Home prices have plunged 19 percent on average from their peak in July 2006, according to the S&P/Case-Shiller index of 20 cities. Economists at New York-based Goldman Sachs Group Inc. said this month they expect prices to drop another 10 percent.
Cutting Back
Though consumer prices in the U.S. rose 5.4 percent in August from a year earlier, the Goldman economists noted it took almost four years ``from the bursting of the financial bubble in 1990 until prices first fell on a year-over-year basis'' in Japan.
The housing weakness is causing consumers to cut back on spending. The Labor Department in Washington said last week that new-vehicle prices dropped 0.6 percent in August, the most since November 2006, and hotel fares tumbled 1.1 percent.

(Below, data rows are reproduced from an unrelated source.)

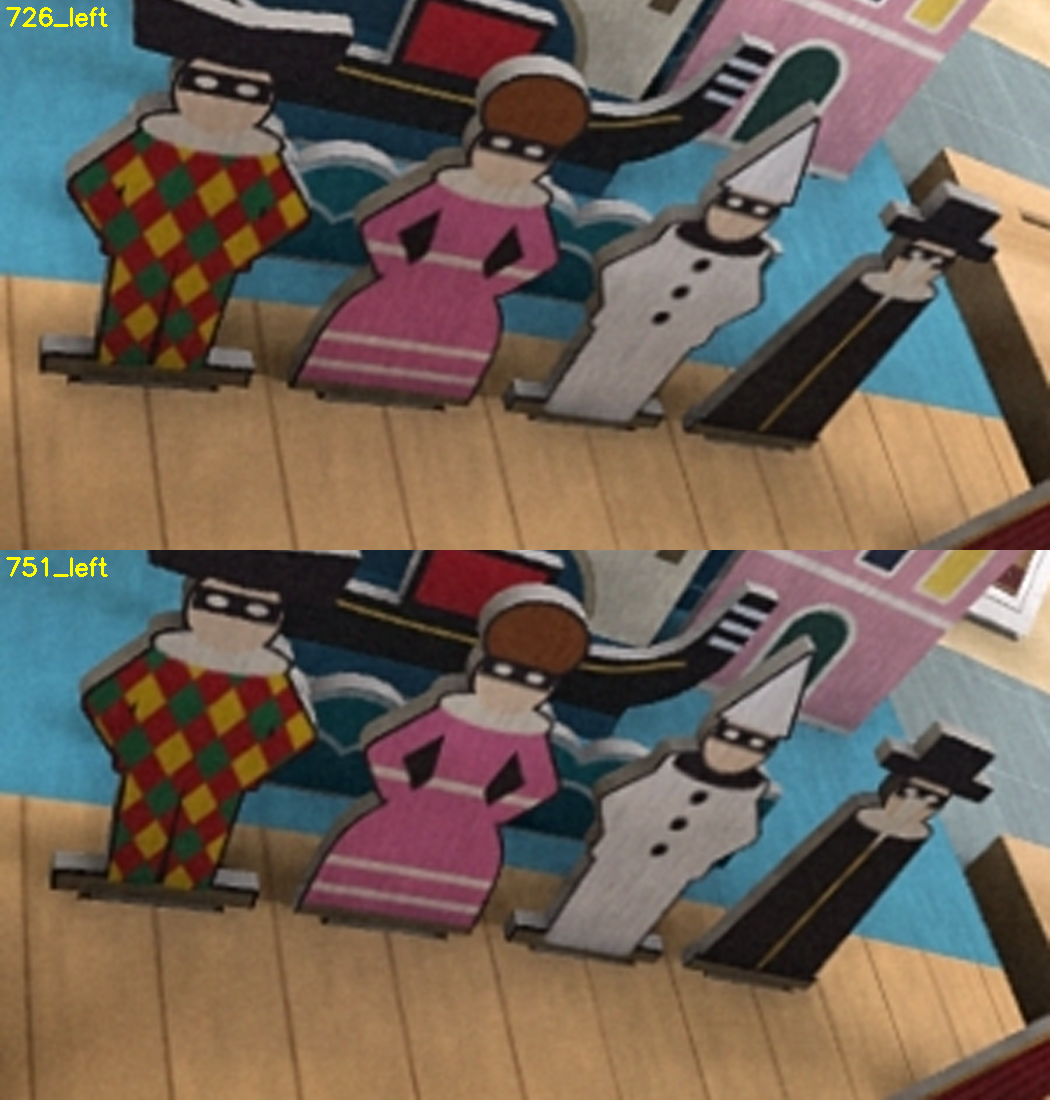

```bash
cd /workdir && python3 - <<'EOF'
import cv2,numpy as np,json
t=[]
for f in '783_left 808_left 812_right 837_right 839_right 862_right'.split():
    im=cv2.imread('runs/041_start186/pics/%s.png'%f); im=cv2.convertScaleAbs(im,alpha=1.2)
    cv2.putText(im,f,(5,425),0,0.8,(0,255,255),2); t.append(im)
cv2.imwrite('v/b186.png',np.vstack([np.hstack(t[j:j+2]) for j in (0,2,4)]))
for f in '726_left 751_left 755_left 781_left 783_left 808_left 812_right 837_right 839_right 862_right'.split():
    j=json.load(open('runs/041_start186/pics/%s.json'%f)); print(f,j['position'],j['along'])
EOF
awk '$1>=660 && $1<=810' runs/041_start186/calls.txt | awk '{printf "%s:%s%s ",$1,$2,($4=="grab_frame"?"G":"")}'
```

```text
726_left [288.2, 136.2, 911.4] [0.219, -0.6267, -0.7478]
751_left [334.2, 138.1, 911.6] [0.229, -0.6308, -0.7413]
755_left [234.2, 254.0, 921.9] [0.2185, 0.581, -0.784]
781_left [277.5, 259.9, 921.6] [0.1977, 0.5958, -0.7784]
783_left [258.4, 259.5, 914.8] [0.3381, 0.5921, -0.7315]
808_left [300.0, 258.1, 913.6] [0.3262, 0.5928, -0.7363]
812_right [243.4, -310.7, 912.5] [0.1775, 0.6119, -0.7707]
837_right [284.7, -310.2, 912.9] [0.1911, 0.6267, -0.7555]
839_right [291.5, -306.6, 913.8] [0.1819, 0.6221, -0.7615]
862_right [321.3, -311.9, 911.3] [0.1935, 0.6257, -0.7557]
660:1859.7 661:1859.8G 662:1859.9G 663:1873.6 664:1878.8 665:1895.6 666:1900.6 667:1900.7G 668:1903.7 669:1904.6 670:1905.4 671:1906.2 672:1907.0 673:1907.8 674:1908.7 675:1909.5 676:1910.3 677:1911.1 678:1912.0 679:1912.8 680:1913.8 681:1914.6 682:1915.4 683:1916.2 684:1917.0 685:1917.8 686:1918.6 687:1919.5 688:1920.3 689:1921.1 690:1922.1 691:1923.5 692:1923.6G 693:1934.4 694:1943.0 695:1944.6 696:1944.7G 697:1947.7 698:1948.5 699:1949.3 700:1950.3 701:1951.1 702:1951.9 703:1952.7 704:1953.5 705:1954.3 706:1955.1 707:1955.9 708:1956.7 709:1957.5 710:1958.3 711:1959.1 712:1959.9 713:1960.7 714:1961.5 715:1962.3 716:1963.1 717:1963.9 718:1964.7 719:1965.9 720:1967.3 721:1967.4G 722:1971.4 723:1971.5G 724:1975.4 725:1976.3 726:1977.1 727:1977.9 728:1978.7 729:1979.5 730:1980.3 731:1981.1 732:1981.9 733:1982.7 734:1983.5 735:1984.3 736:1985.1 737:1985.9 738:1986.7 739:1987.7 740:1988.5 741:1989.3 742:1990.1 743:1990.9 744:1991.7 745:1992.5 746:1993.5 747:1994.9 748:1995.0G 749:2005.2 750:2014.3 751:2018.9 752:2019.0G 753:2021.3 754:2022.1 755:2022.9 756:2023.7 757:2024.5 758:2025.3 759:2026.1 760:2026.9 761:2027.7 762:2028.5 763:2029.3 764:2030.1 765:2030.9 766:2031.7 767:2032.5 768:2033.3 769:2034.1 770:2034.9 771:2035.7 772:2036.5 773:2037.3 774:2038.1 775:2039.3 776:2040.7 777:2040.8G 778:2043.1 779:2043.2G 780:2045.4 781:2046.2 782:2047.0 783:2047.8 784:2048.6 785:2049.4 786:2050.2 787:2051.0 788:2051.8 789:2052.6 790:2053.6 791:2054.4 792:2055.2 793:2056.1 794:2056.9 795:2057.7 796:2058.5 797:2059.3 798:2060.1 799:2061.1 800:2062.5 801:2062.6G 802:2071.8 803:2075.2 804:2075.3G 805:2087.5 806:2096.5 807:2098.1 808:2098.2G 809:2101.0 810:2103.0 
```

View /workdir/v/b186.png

``There are deflationary events out there and debt default is one of the primary drivers,'' said Jeffrey Gundlach, chief investment officer at Los Angeles-based TCW Group Inc., which oversees $90 billion in fixed-income. ``It's what they call a debt deflation cycle, and there's definitely one underway.''
The percentage of Treasuries in a diversified bond fund Gundlach manages is the highest it's ever been, he said.
The world's biggest banks have taken more than $500 billion in writedowns and losses on securities tied to subprime mortgages since the start of 2007, according to data compiled by Bloomberg. Almost a year ago, Goldman economists said just $400 billion of losses would cut banks' lending by $2 trillion.
``There's a huge amount of deflationary pressure when you get this kind of capital destruction,'' said Brian Edmonds, head of interest rates at Cantor Fitzgerald LP in New York, another primary dealer.